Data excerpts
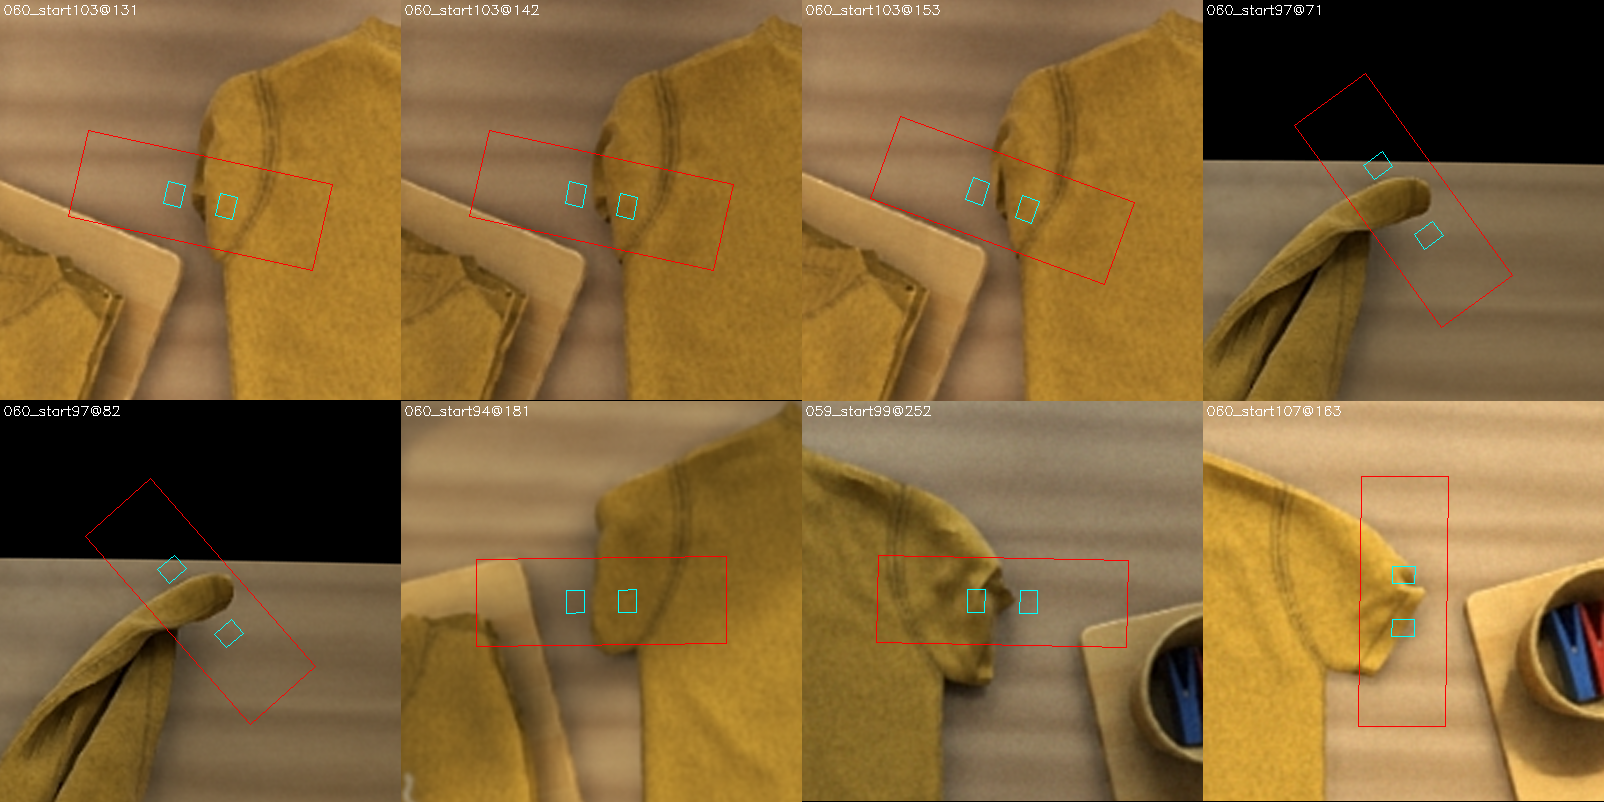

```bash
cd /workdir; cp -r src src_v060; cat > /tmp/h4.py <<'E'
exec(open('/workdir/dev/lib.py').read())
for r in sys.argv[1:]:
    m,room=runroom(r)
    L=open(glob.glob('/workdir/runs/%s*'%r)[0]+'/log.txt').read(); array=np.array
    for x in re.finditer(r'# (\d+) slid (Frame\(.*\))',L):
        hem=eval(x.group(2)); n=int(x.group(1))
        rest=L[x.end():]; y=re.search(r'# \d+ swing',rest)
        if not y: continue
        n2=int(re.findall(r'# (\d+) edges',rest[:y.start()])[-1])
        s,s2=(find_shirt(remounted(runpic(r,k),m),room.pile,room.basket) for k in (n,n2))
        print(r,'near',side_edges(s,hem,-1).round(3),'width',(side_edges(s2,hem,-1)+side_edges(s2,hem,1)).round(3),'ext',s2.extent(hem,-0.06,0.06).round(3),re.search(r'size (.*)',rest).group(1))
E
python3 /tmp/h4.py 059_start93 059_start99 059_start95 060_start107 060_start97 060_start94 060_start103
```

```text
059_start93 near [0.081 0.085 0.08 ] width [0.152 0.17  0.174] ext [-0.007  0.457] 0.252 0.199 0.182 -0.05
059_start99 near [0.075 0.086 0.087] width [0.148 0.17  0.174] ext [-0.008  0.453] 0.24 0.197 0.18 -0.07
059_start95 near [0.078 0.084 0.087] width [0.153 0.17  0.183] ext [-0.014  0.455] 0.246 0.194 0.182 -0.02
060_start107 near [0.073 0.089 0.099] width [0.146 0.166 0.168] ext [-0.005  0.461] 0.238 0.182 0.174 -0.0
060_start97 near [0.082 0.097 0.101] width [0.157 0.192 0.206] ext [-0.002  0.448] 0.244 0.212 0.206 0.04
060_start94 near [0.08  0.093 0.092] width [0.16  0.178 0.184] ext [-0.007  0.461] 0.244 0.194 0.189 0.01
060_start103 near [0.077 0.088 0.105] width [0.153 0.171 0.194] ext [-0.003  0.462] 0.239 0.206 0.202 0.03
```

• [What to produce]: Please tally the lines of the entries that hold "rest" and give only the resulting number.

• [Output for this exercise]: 3